Let ABCD is a parallelogram inscribed in circle.Since ABCD is a cyclic parallelogram, then∠A + ∠C = 180 ....1But ∠A = ∠CSo ∠A = ∠C = 90Again   ∠B + ∠D = 180 ....2But ∠B = ∠DSo ∠B = ∠D = 90Now each angle of parallelogram ABCD is 90.Hense ABCD is a rectangle.

Proof that a Cyclic Parallelogram is a Rectangle

A cyclic parallelogram is a special type of parallelogram that can be inscribed in a circle. In this proof, we will show that a cyclic parallelogram is indeed a rectangle.

Definition: A parallelogram is a quadrilateral with opposite sides that are parallel and equal in length.

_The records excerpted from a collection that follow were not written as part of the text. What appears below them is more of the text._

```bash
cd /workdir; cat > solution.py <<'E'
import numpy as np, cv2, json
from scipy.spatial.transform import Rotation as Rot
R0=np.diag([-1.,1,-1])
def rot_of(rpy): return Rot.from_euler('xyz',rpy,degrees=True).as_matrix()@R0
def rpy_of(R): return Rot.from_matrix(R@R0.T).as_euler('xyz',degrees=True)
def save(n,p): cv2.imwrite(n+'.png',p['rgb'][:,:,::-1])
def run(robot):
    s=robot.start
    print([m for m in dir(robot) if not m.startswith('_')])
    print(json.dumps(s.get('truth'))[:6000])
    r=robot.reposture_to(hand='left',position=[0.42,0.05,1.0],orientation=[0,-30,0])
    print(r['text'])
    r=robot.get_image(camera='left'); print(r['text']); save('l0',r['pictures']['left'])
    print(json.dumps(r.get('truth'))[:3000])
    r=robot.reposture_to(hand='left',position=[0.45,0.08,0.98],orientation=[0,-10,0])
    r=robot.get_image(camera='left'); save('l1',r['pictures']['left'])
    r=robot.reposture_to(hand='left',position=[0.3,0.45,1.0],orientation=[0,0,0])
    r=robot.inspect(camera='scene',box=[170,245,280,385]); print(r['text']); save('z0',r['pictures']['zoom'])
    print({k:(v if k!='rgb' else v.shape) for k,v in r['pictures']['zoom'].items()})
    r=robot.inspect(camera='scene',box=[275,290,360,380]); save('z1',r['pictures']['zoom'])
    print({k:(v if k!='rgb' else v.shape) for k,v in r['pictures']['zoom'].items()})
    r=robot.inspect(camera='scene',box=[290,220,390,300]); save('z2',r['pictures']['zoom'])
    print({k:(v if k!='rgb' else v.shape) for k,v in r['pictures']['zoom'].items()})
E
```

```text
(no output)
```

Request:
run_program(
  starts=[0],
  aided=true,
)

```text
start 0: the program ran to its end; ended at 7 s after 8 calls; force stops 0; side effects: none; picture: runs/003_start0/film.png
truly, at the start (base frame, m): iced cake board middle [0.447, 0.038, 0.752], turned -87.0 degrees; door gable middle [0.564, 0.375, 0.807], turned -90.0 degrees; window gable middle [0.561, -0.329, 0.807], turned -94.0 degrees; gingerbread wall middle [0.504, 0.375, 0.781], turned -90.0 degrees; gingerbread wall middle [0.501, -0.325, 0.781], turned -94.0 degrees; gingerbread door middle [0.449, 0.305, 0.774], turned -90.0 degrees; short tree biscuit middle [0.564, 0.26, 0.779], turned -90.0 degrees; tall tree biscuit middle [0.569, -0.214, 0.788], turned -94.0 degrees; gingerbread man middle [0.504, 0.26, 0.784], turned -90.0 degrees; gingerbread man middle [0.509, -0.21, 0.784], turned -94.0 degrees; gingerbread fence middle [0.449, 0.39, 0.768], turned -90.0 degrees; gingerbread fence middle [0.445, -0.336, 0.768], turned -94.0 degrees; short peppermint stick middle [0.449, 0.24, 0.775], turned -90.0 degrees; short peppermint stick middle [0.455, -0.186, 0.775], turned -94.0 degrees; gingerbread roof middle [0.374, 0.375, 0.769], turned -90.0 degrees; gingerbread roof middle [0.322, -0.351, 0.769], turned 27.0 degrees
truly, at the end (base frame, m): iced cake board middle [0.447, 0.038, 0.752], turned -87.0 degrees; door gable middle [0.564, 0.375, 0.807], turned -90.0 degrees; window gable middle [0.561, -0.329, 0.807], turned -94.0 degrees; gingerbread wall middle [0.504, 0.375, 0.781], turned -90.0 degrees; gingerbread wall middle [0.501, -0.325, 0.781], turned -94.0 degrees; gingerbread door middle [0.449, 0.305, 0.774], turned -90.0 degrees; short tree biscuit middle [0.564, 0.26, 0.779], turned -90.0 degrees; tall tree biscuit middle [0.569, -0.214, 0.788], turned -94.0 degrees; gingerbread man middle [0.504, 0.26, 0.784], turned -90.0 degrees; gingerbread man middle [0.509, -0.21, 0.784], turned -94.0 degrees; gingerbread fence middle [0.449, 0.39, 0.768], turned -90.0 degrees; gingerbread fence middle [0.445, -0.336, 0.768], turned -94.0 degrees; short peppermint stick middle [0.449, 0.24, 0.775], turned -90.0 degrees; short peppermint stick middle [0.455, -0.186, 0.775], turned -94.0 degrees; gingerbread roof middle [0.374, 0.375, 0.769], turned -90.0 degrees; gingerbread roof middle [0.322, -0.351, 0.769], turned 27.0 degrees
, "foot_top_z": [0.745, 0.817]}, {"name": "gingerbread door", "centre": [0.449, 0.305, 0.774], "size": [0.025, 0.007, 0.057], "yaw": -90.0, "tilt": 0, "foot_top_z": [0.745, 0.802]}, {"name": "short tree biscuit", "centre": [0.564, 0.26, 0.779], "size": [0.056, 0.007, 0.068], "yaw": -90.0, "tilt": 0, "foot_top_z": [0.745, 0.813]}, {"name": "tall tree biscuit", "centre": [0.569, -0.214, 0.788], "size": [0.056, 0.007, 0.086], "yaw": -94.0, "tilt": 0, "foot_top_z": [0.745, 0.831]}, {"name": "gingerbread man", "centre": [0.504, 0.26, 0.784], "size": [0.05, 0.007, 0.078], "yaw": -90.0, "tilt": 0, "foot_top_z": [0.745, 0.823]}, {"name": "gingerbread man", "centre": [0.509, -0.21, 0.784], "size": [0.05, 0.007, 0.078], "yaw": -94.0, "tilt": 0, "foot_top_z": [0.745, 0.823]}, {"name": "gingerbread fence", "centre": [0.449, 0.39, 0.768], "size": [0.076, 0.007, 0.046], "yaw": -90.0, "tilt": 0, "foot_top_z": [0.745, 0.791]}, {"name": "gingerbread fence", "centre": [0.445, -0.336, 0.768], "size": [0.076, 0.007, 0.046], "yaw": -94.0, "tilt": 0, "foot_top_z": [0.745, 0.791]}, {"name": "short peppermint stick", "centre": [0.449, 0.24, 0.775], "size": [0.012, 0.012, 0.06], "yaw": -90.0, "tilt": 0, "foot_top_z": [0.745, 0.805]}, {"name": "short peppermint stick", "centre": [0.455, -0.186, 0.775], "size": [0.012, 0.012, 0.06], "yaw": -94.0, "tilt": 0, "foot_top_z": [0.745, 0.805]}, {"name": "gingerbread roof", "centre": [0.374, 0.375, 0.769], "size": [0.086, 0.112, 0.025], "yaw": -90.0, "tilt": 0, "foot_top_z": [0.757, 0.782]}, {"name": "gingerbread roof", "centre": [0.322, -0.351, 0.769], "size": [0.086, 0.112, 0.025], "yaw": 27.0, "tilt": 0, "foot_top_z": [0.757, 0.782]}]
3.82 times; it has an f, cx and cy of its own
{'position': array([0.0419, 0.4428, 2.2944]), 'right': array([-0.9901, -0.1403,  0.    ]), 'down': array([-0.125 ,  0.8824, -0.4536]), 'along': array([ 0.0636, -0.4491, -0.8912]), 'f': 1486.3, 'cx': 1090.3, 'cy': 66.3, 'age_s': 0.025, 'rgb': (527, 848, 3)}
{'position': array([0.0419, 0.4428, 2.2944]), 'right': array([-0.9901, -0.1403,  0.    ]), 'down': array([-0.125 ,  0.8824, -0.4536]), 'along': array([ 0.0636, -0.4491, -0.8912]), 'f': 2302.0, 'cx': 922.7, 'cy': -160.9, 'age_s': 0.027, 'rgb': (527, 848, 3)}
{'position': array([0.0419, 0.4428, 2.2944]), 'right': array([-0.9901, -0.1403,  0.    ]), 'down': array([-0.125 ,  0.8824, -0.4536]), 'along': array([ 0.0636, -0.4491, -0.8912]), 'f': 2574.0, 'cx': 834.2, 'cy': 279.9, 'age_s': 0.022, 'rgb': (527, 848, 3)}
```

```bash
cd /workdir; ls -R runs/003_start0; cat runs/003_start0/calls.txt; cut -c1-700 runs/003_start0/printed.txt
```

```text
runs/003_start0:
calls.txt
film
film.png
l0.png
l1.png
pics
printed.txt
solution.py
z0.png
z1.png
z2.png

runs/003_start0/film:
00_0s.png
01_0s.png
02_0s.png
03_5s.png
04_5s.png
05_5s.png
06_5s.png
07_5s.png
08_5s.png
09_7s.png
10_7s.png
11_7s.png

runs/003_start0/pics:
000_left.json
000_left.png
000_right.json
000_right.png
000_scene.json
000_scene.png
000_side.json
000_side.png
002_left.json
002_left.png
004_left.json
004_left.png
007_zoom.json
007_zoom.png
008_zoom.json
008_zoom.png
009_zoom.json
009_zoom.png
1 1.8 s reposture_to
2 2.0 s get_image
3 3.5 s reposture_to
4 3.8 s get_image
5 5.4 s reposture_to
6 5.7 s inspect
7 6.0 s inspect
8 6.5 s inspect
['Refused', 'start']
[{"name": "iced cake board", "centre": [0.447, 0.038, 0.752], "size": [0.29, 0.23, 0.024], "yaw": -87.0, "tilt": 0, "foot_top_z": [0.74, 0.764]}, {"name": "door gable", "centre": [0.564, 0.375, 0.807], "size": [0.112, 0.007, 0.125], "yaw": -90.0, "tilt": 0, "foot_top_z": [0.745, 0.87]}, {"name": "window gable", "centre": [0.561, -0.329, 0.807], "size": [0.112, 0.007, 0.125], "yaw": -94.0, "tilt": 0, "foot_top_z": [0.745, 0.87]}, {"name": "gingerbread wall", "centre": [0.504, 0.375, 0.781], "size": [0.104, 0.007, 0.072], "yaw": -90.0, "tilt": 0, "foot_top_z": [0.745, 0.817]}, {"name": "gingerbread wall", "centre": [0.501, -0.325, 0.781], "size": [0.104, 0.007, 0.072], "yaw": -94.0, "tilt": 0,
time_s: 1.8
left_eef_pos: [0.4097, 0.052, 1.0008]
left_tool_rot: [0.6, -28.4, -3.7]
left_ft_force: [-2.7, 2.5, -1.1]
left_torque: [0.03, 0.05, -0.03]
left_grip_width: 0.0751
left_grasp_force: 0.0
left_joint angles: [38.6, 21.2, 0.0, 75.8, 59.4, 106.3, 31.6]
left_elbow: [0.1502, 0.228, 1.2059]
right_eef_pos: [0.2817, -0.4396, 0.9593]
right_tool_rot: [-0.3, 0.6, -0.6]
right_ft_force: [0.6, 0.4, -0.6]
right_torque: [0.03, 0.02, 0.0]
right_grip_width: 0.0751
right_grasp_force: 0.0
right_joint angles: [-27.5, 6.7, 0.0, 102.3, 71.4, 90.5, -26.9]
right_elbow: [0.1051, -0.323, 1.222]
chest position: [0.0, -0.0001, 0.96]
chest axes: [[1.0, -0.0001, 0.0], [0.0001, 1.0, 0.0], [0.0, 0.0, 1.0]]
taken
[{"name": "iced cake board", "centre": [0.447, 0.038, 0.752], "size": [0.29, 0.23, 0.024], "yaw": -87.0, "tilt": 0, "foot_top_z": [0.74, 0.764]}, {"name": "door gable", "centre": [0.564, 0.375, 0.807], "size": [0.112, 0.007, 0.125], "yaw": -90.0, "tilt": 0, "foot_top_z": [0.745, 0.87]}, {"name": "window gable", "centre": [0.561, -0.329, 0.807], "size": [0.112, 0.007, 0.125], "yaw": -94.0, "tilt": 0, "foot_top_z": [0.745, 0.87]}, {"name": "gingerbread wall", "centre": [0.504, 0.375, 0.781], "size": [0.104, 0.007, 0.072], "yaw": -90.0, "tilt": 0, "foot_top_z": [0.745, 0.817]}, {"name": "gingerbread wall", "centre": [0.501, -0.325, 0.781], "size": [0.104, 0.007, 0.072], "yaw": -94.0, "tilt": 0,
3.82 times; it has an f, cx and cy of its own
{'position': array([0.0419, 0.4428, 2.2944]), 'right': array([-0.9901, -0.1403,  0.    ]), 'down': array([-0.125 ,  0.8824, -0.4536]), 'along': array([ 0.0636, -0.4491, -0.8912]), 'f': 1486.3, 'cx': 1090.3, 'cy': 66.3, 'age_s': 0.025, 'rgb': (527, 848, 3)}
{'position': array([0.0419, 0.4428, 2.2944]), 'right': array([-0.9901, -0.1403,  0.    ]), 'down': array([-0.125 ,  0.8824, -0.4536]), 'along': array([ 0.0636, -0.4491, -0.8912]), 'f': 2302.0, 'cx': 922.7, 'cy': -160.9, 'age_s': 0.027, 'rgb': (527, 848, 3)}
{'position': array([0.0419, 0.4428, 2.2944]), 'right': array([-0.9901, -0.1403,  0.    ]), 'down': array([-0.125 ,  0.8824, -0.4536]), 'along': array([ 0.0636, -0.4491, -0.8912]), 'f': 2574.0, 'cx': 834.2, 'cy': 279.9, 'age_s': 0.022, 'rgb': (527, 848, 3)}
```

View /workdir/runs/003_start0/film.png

Definition: A rectangle is a parallelogram with all angles equal to 90 degrees.

Proof:

1. Consider a cyclic parallelogram ABCD inscribed in a circle.

2. Let's assume that ABCD is not a rectangle, which means that it does not have all angles equal to 90 degrees.

3. Since ABCD is a parallelogram, opposite angles are equal. Let's assume that angle A is not equal to 90 degrees.

4. Since ABCD is a cyclic parallelogram, opposite angles are supplementary (they add up to 180 degrees) because they are inscribed in the same arc.

5. Therefore, angle A + angle C = 180 degrees.

6. Since ABCD is a parallelogram, opposite sides are parallel. Let's assume that AB and CD are parallel.

7. By the property of alternate interior angles, angle A is equal to angle C.

8. Substituting angle A with angle C in the equation from step 5, we get 2 * angle C = 180 degrees.

9. Solving for angle C, we find that angle C = 90 degrees.

10. However, this contradicts our assumption in step 3 that angle A is not equal to 90 degrees.

11. Hence, our assumption that ABCD is not a rectangle must be incorrect.

12. Therefore, a cyclic parallelogram ABCD is a rectangle.

Conclusion: We have proved that a cyclic parallelogram is a rectangle by contradiction. By assuming that it is not a rectangle, we arrived at a contradiction, which proves that our assumption was incorrect. Therefore, a cyclic parallelogram must be a rectangle.